OM-Ant

They Never Learned Marketing. That Is Why They Are So Good At It.

There is a man who walks my street most mornings. He carries his goods on his head. No shop, no signage, no logo. Just him, the sun, and whatever he has decided to sell that week. Some mornings, it is phone chargers. Some mornings, it is cooking oil in small sachets. Once it was umbrellas, the week before the rains came, which is either good timing or good instinct. Probably both.

What he does not do is tell you what he is selling.

He tells you what your life would look like if you bought it.

Not “I have phone chargers.” It is “your phone will not die on you today.” Not “cooking oil, fresh stock.” It is “your soup will be ready before your husband gets home.” The product is almost beside the point. What he is selling, always, is the version of your day that goes better because you stopped and paid attention to him.

I have sat in marketing meetings that lasted three hours, but did not communicate half as much.

There is a concept that gets taught in business schools called the “jobs to be done” framework. The idea is simple: people do not buy products. They hire them to do a job in their lives. A person does not buy a drill because they want a drill. They buy it because they want a hole in the wall. They buy it because they want the painting hung. They buy it because they want the house to feel like home.

The framework has a name, a body of research, professors who have written books about it, and courses you can pay a lot of money to take.

The man walking my street never heard of it.

He has just been practising it every single morning because his livelihood depends on getting it right.

That is the thing about informal sellers that formal businesses keep missing.

They cannot afford to be vague. There is no awareness campaign, no brand recall study, no “we are playing the long game.” There is just this moment, this person walking past, this window of maybe four seconds before they are gone. Every word has to earn its place. Everything that does not move you toward yes gets cut, not in a brand review meeting six weeks later, but in real time, on the street, because it did not work yesterday.

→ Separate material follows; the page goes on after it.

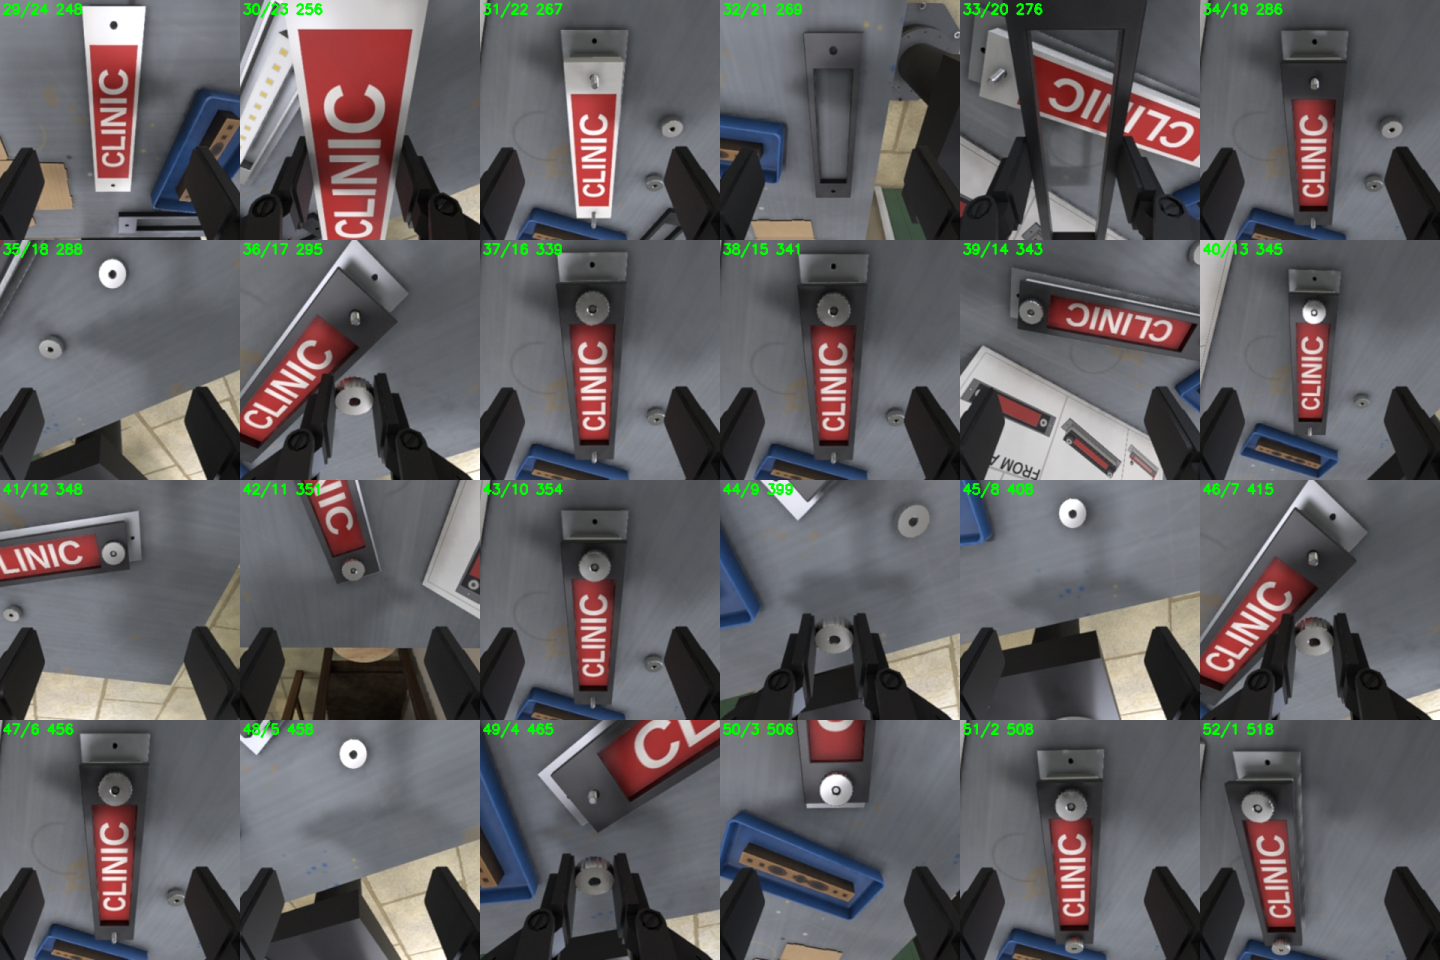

That pressure produces clarity. The kind of clarity that most marketing teams spend entire quarters trying to manufacture.

The outcome-first pitch is not a technique the informal seller learned. It is what survived. Everything else got left behind because it did not convert.

There is something else they do that I find even harder to teach in a boardroom.

The local medicine sellers. The ones who set up at the roadside or appear at markets with their remedies, their roots, their preparations. They do not just tell you what the product does; they show you how it is made. Right there. The leaves, the bark, the proportions, the process. They walk you through all of it out loud, in public, to anyone who will stop and watch. Check TikTok lately. There are so many of them there.

And then at the end, they say: If you cannot find these ingredients yourself, I have them. If you do not have time to prepare it, I have it ready.

Think about what that move is doing.

It is the opposite of what most formal brands are taught to do. Protect the formula. Guard the process. Never show too much. The thinking is that if you give people everything, they will not need you.

But the medicine seller knows something more true than that. Showing you everything is not a risk. It is the proof. It says: I am so certain of what this does, I will teach you to make it yourself. The demonstration is the pitch. The transparency is the trust. And the trust is what closes the sale.

Because here is what they understand that the boardroom keeps forgetting: people are not really going to make it themselves. Life does not work that way. They are busy. The ingredients are scattered. The preparation is unfamiliar. What the demonstration does is not give the product away. It removes every remaining doubt.

By the time they say “contact me if you cannot find the ingredients,” you already believe in the product completely. Because you just watched someone who clearly believes in it more than anyone paid to sell it ever could.

That is a level of marketing confidence that most formal brands cannot get to. Not because they lack the product. But because they do not trust it enough, or their customer enough, to show everything and still believe the sale will come.

I think about this when I sit with campaign briefs.

We spend a lot of time describing the product. Its features, its qualities, what makes it different from the last version of itself. We talk about what it is before we ever get to what it does for you. And even then, what it does is often written in the language of the brand rather than the language of the person standing in the heat deciding whether to stop walking or keep going.

We build personas. We run focus groups. We brief agencies. We review copy, revise it, align it with the brand voice, get it signed off, and send it out into the world, hoping it lands.

The man on my street does all of that in four seconds. In his head. While balancing things on it.

I am not saying throw out the strategy. I am not saying informal is always better than structured. There are things that scaling requires that a street seller does not need to worry about.

But I am saying that somewhere between the brief and the final approved copy, something often gets lost. The human being on the other end. The specific moment in their day that your product is supposed to improve. The outcome they are actually trying to get to.

They remember that. We keep forgetting it.

We optimise for impressions. They optimise for the sale.

One of those is a business metric. The other is a conversation with a real person about their real life.

The best marketing has always been the second one. We just built enough infrastructure around it that we sometimes forget which one actually matters.